BOTH Phil Steele in Crook and John Vasey in France remember that the Royal Show group disgorged at West Jesmond station. We’d been steam hauled by a V2, says Phil, but a “snotty first year” at the time.

“We didn’t fancy a load of tractors very much, but a trip to Newcastle was wonderful for a fanatical train spotter like me.”

John remembers two separate queues – male and female crocodiles.

“The thing that really sticks in my mind, however, is the first sighting of a colour television. It was experimental, and I remember it being a bit wishy-washy.”

The memory, of course, is strictly black and white – but maybe more about colour telly next week.

THE same note acknowledged Denis Weatherley, the Bishop Auckland headmaster, a wonderful singer and (as later I learned) a great man.

It was Denis, encountered in Darlington in 1997, to whom I’d suggested that he looked well. “There are three ages of man,” he replied.

“Youth, middle age and ‘By God you do look well’.”

It was Denis who died a few weeks later while singing Swing Low Sweet Chariot in his son’s choir. They’d just got to the line about coming for to carry me home.

Mary Hawgood in Durham recalls singing with him in the Palatine Opera Group – “a brilliant principal, his wit and unflappable humour made rehearsals a joy” – and the “truly memorable” last night parties hosted by Denis and his wife Eleanor.

Since Mary is also a former mayor of Durham, we’ve asked if the Bishop boys are forgiven for depositing so much agricultural waste over her serene city.

Sadly, ominously, there hasn’t been a reply.

FINALLY, back to church magazines and the Reverend Barry Pyke, vicar of the Mulgrave group of parishes near Whitby, is commendably brief in his August letter.

Barry simply tells the story, said to have been related during a clergy retreat, of the surgeon, the civil engineer and the politician discussing which of the three professions was the oldest.

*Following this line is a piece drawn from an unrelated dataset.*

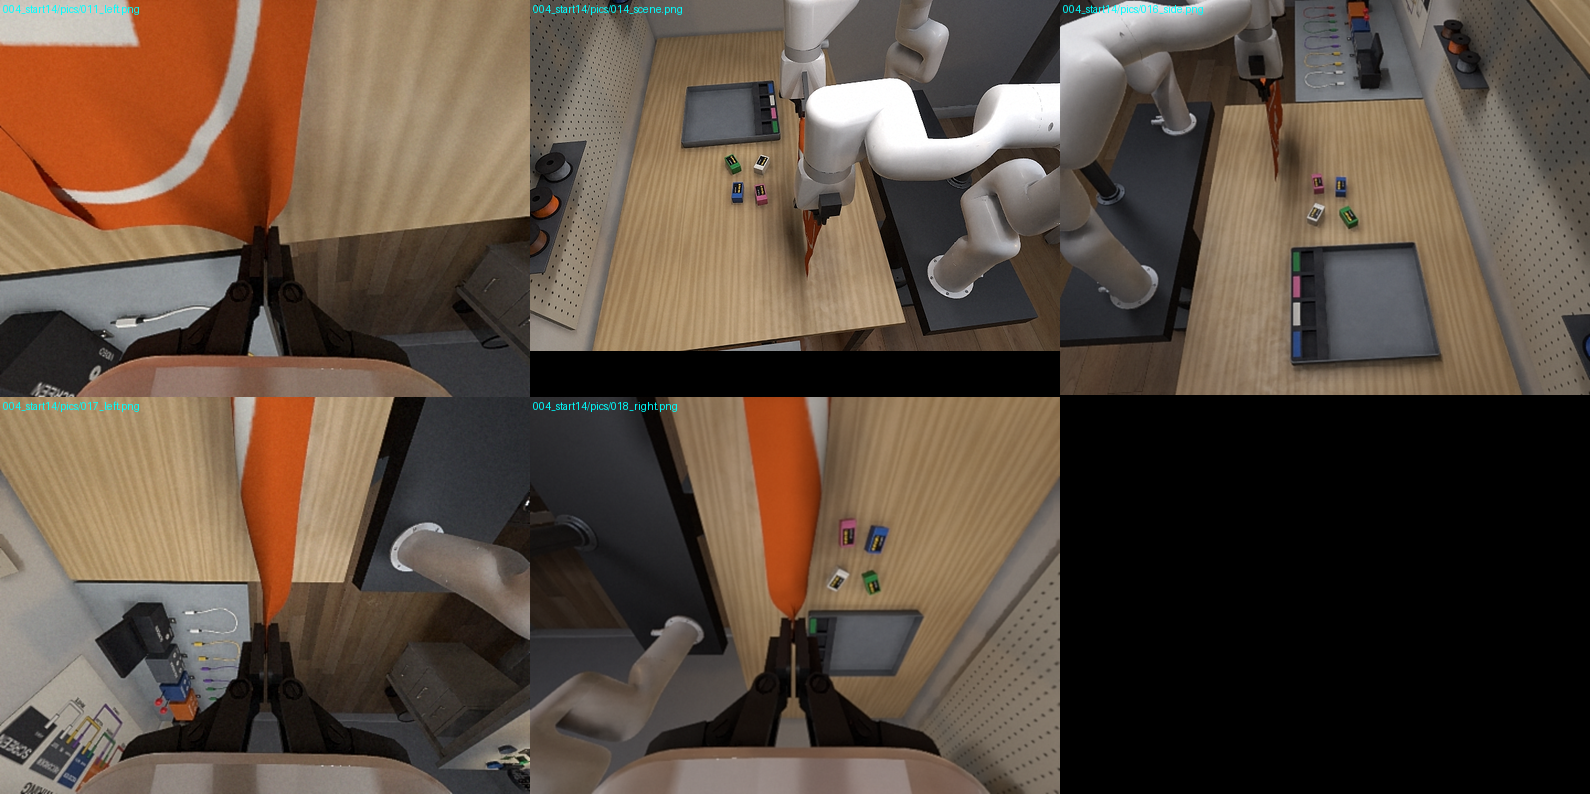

The surgeon claims seniority because when God created woman, he took his scalpel to remove a rib from Adam to make Eve.

The engineer retorts. “When God divided the Chaos into Earth and Sea, that must have been the first and greatest civil engineering project of all time.”

The politician says he can beat both of them.

“Who do you think created the Chaos in the first place?”